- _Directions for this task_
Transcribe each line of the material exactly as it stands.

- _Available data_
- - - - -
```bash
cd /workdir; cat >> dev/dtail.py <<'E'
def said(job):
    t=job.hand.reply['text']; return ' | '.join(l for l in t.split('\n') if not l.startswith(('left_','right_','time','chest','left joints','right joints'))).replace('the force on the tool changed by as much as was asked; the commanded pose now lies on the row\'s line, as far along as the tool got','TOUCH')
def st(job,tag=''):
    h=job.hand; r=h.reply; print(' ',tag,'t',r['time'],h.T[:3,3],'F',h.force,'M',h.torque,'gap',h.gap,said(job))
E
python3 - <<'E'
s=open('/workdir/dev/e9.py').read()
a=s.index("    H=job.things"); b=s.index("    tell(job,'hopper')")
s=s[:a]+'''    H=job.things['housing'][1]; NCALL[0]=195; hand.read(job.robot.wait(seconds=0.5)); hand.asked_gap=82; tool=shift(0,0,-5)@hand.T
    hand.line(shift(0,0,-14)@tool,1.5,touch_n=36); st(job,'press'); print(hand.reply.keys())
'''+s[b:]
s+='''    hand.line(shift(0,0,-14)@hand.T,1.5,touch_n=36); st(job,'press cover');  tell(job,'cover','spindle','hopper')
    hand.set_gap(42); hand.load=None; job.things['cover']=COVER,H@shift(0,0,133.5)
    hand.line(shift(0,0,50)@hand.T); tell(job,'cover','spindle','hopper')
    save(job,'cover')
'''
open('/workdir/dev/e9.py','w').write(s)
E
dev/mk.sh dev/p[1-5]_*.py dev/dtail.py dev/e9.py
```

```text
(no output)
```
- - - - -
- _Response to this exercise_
```bash
cd /workdir; cat >> dev/dtail.py <<'E'
def said(job):
    t=job.hand.reply['text']; return ' | '.join(l for l in t.split('\n') if not l.startswith(('left_','right_','time','chest','left joints','right joints'))).replace('the force on the tool changed by as much as was asked; the commanded pose now lies on the row\'s line, as far along as the tool got','TOUCH')
def st(job,tag=''):
    h=job.hand; r=h.reply; print(' ',tag,'t',r['time'],h.T[:3,3],'F',h.force,'M',h.torque,'gap',h.gap,said(job))
E
python3 - <<'E'
s=open('/workdir/dev/e9.py').read()
a=s.index("    H=job.things"); b=s.index("    tell(job,'hopper')")
s=s[:a]+'''    H=job.things['housing'][1]; NCALL[0]=195; hand.read(job.robot.wait(seconds=0.5)); hand.asked_gap=82; tool=shift(0,0,-5)@hand.T
    hand.line(shift(0,0,-14)@tool,1.5,touch_n=36); st(job,'press'); print(hand.reply.keys())
'''+s[b:]
s+='''    hand.line(shift(0,0,-14)@hand.T,1.5,touch_n=36); st(job,'press cover');  tell(job,'cover','spindle','hopper')
    hand.set_gap(42); hand.load=None; job.things['cover']=COVER,H@shift(0,0,133.5)
    hand.line(shift(0,0,50)@hand.T); tell(job,'cover','spindle','hopper')
    save(job,'cover')
'''
open('/workdir/dev/e9.py','w').write(s)
E
dev/mk.sh dev/p[1-5]_*.py dev/dtail.py dev/e9.py
```

```text
(no output)
```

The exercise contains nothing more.